Significance and Claims
The paper claims that this work provides a concrete roadmap for quantifying performance in targeted, context-sensitive regimes rather than relying on uniform global averages. The primary significance lies in:

1. Diagnostic Capability: The framework serves as a robust diagnostic tool for next-generation fast simulation pipelines, capable of identifying "hot spots" of systematic degradation.
2. HL-LHC Readiness: The approach offers a path toward improving the overall framework robustness and precision required for future High-Luminosity LHC physics, where non-bulk regions are critical for new particle searches.
3. Methodological Shift: It advocates for a shift from global average performance metrics to targeted calibration within non-robust kinematic regions.
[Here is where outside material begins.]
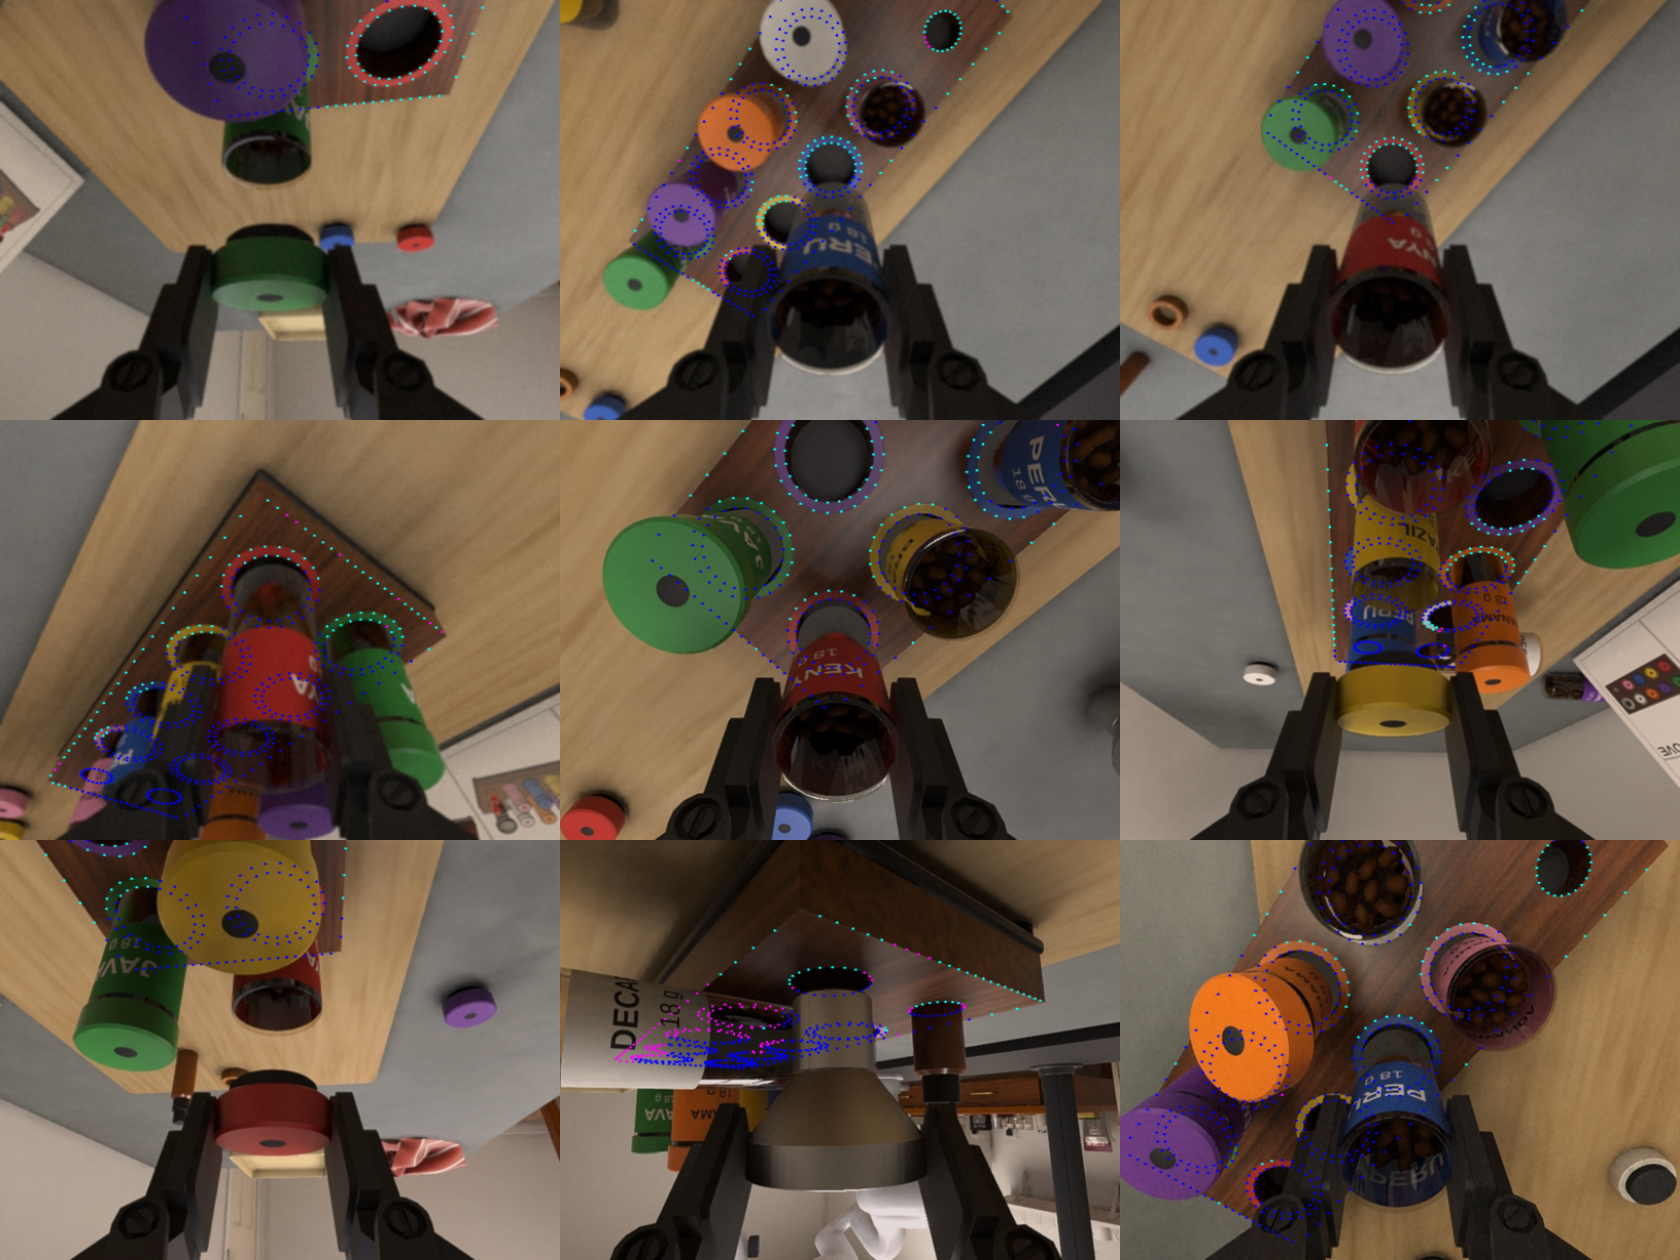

4. Future Utility: While the current work is limited to HEP, the authors note that the logic of "context-aware stress testing" is directly applicable to Medical Imaging (e.g., MRI or CT), where variables like Signal-to-Noise Ratio (SNR) and tissue density could replace $H_T$ and invariant mass to minimize diagnostic misclassification. This extension is identified as a direction for future work.